Reviewed by: AI editorial process; not yet individually human-reviewed

Have a quick question? Jump to the Q&A page

Jump to a section

What this dot point is asking
Setting up the problem
Graphing the feasible region
Interpreting the solution

What this dot point is asking

You must translate a worded problem into inequalities and an objective function, graph the feasible region, and find the vertex that optimises the objective.

Setting up the problem

Define decision variables (often $x$ and $y$ for the number of each product). Then write:

Constraints: linear inequalities from limits on resources (time, material, demand), plus $x \ge 0$ and $y \ge 0$ .
Objective function: the quantity to maximise or minimise, such as $P = 5x + 8y$ .

Graphing the feasible region

For each inequality, graph the boundary line (replace the inequality with $=$ ), then shade the side that satisfies it. The feasible region is where all shadings overlap.

Worked example

Maximising profit

A workshop makes tables ( $x$ ) and chairs ( $y$ ). Each table needs 4 hours, each chair 2 hours, and there are 40 hours available: $4x + 2y \le 40$ . Wood limits production to $x + y \le 14$ . Profit is $P = 30x + 20y$ . Maximise $P$ , with $x, y \ge 0$ .

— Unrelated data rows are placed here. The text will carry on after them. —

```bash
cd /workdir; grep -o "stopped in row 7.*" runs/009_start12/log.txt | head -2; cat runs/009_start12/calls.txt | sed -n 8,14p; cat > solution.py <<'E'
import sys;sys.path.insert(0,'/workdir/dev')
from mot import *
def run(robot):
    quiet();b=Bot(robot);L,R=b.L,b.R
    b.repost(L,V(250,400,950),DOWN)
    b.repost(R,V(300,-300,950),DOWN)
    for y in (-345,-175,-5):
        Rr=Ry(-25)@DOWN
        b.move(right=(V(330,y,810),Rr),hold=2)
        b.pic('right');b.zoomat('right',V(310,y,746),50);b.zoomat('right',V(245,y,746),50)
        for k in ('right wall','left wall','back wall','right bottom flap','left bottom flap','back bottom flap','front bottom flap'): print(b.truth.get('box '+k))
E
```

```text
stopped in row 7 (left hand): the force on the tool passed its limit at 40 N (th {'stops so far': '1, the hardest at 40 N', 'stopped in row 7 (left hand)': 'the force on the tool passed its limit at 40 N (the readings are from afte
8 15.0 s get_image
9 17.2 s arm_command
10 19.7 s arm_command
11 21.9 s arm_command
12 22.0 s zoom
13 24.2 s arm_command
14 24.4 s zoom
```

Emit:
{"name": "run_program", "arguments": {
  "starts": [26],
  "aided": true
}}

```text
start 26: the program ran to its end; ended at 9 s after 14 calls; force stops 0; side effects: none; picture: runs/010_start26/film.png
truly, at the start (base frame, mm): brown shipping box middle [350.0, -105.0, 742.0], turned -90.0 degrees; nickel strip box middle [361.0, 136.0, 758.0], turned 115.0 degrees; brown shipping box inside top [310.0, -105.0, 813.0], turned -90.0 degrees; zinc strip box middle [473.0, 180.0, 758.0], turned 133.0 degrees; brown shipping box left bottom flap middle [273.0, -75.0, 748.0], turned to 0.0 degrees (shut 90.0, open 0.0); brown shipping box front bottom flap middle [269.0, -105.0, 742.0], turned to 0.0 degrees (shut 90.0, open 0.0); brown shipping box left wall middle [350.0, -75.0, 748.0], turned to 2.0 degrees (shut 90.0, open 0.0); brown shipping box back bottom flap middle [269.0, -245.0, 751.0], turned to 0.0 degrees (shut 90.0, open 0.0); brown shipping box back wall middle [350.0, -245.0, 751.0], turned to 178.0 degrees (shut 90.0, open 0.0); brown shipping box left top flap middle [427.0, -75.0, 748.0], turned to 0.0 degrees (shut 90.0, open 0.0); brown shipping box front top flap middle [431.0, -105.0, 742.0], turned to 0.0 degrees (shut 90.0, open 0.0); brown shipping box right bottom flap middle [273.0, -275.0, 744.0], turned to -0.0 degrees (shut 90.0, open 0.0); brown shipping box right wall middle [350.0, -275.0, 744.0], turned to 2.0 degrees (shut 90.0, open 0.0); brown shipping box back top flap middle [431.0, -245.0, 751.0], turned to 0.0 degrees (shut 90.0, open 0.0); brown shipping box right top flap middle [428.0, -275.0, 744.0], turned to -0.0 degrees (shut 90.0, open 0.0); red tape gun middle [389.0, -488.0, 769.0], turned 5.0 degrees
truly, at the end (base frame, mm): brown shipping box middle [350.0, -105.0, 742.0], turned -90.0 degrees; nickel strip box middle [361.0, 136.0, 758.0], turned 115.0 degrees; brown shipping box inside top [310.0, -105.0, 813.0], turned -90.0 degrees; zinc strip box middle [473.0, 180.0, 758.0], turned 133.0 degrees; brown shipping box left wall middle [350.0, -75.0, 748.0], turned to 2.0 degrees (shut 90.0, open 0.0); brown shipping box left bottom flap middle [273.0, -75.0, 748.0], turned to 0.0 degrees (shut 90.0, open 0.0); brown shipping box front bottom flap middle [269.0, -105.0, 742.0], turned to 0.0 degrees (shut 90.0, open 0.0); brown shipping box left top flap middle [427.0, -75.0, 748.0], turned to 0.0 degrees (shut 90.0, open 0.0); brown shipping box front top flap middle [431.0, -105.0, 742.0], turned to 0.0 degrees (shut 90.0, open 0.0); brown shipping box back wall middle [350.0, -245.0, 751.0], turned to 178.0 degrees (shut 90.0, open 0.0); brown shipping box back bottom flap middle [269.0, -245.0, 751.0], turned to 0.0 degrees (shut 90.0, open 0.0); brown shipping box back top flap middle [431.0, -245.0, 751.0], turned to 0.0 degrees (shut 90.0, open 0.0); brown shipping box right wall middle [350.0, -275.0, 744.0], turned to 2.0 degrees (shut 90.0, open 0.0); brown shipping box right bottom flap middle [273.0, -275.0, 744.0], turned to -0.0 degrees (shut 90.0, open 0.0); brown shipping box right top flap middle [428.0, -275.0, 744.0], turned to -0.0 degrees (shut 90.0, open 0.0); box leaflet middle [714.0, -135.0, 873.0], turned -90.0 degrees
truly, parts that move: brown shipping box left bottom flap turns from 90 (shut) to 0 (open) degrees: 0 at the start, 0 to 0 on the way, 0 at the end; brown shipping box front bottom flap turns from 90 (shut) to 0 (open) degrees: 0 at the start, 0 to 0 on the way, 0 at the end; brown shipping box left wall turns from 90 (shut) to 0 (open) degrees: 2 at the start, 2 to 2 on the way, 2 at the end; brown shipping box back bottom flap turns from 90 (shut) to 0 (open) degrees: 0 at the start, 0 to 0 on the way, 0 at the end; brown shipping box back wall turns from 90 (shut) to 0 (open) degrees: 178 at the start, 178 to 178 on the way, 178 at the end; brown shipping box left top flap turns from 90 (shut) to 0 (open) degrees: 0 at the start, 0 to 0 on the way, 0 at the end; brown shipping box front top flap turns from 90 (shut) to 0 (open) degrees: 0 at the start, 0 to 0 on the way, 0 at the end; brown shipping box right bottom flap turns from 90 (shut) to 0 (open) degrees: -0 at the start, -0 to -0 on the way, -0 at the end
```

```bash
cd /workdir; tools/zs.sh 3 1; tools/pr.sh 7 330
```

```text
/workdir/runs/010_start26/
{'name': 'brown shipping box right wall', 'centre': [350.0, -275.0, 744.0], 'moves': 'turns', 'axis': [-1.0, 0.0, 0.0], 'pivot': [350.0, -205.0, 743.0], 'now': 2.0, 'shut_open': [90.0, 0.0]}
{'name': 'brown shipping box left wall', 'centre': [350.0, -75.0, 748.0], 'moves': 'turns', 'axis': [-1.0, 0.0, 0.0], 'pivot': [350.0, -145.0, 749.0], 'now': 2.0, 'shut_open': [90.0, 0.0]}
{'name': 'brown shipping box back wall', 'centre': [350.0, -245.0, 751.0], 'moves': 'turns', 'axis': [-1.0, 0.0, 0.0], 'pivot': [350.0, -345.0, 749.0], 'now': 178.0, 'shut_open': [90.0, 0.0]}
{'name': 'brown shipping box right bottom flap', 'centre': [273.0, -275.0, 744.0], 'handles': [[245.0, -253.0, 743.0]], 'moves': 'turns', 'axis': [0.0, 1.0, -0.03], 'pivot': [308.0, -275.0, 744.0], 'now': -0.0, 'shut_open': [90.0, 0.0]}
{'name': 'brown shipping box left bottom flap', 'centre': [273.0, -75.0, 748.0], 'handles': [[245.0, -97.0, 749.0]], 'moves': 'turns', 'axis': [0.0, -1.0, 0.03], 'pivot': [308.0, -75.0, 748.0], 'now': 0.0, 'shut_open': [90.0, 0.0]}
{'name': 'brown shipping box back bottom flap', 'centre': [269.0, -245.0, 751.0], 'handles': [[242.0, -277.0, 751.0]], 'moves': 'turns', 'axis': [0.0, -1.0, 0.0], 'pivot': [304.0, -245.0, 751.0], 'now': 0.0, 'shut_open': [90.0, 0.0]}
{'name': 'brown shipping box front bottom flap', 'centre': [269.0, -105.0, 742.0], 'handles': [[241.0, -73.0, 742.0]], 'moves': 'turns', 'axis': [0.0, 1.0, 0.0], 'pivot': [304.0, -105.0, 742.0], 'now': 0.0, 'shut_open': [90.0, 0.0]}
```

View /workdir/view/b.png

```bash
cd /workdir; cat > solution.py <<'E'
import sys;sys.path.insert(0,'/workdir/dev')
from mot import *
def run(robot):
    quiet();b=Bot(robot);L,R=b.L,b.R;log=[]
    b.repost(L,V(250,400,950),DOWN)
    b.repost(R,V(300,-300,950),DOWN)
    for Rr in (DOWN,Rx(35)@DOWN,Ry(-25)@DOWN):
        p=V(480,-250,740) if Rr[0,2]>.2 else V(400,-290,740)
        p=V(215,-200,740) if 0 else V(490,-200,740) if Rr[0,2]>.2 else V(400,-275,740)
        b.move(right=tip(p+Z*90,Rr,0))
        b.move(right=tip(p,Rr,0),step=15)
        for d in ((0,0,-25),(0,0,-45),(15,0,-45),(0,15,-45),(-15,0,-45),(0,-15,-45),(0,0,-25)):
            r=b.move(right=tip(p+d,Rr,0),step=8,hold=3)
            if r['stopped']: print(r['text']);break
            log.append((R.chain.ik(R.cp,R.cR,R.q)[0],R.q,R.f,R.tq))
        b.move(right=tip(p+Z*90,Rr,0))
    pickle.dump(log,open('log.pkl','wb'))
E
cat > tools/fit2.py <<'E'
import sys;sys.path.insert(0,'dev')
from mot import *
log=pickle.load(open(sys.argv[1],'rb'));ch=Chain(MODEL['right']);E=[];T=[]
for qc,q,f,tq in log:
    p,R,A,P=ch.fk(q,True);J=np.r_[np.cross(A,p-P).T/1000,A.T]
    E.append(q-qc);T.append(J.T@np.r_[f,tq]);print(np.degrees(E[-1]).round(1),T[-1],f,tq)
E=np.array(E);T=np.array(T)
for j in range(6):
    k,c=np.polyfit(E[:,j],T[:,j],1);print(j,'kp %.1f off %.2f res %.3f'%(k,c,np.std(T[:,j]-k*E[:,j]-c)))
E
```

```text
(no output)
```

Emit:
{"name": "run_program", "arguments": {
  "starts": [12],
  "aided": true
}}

The vertices of the feasible region are found at the corners. Where the two constraint lines meet, solve $4x + 2y = 40$ and $x + y = 14$ . From the second, $y = 14 - x$ :

4x + 2(14 - x) = 40 \implies 4x + 28 - 2x = 40 \implies 2x = 12 \implies x = 6,\; y = 8

The corners are $(0, 0)$ , $(10, 0)$ , $(6, 8)$ and $(0, 14)$ . Testing $P = 30x + 20y$ :

$(0,0): P = 0$
$(10,0): P = 300$
$(6,8): P = 180 + 160 = 340$
$(0,14): P = 280$

The maximum profit is $340, making 6 tables and 8 chairs.

Interpreting the solution

The optimal vertex gives the best combination. Always state the answer in context: how many of each item and the resulting objective value. Check the solution uses whole numbers if the items are indivisible.